He watched the road and waited.
She would be along shortly.
***
On a sultry summer day with the air as dense as a chain mail suit, she drove into his yard and stepped out of a mint green Ford Galaxy with dented and rusted fenders. He sat in the wooden rocker on the porch waiting, not even bothering to offer a greeting or a wave. His heart was fluttering so in his chest, he hoped not to keel over before he could tell his life story. He scowled through the blinding sunshine blinking from the chrome on her car. When she stepped from the vehicle he was not surprised to see she was a pretty thing. She was the granddaughter of a woman he had always thought handsome, even as she aged. This one, this girl, looked a lot like her mama, too, having inherited a petite build and dark brown shiny hair and eyes so dark the irises appeared black. He was glad to see she was small. He had never cared much for heavy women.

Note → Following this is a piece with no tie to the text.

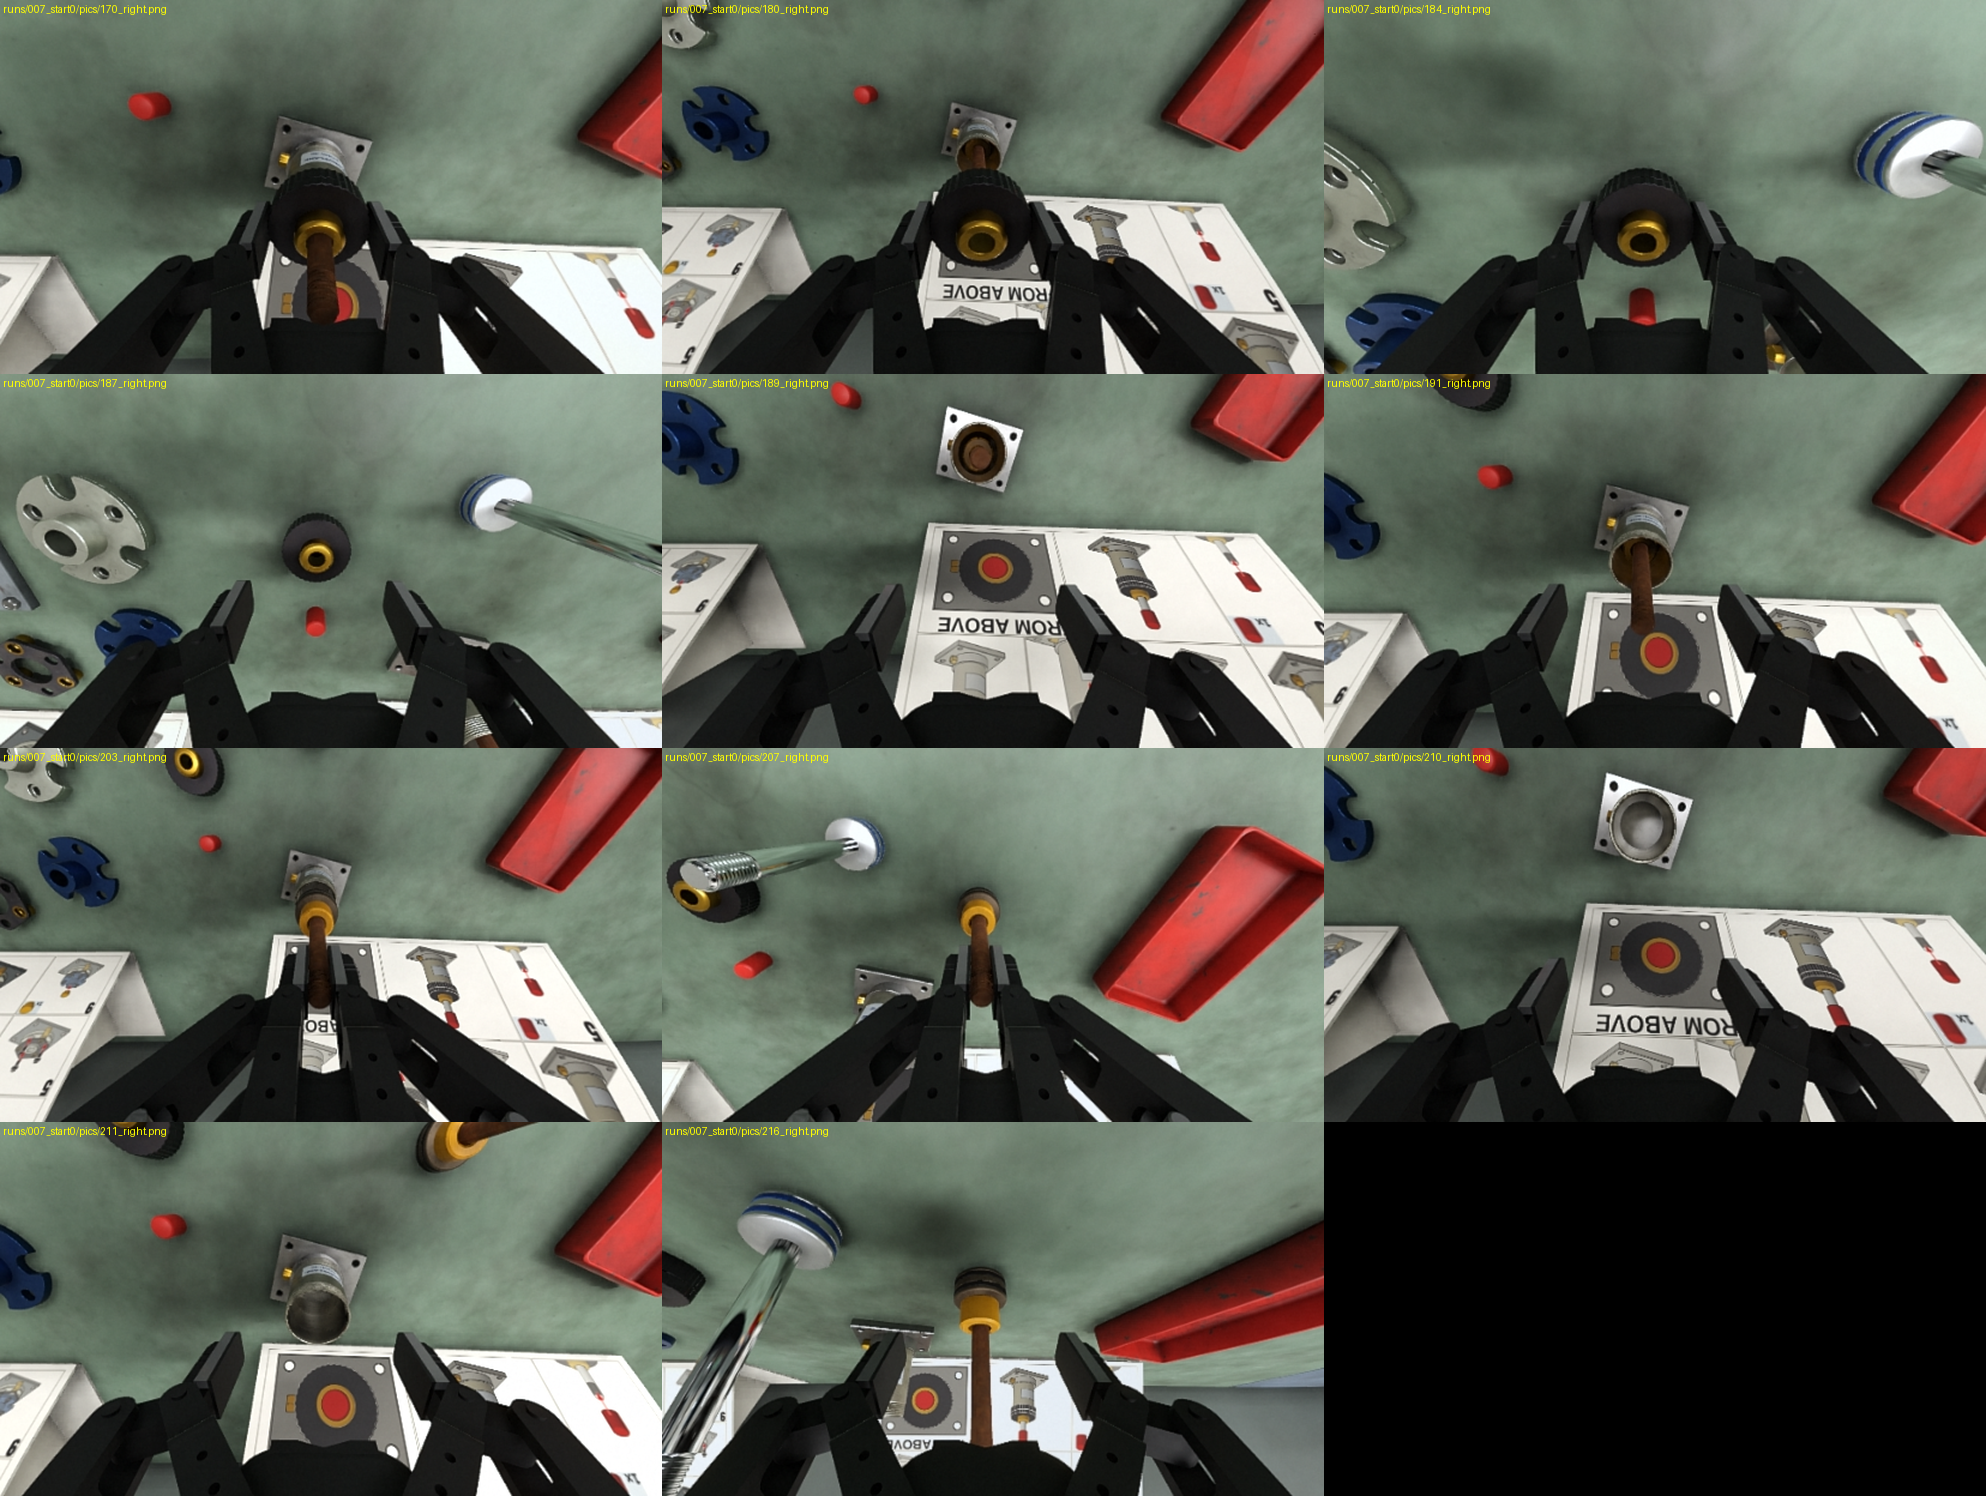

His expression softened as she came toward the steps and the dappled shadows of a mimosa near the porch threw her into shade. He could not smile, not knowing what he was abut to disclose, but he did say in a civil tone, "Hello, there, young lady. They said you were coming."
"Hi, Mr. Borden. How are you doing today? I guess my mission has preceded me. You know about my book?"
He gestured with his good hand that she take the second rocker next to him. When she was comfortably seated he said, "Everyone knows. You can't go into Potts' store without someone bringing it up. You're a regular sensation around Paul. Who would have thought we'd produce a talented girl like you?"
She smiled and brushed back a wisp of bangs from her forehead. "I love this place," she said. "That's why I wanted to tape all the stories about it so it could be preserved in print. Do you mind if I turn on my tape recorder while we talk?"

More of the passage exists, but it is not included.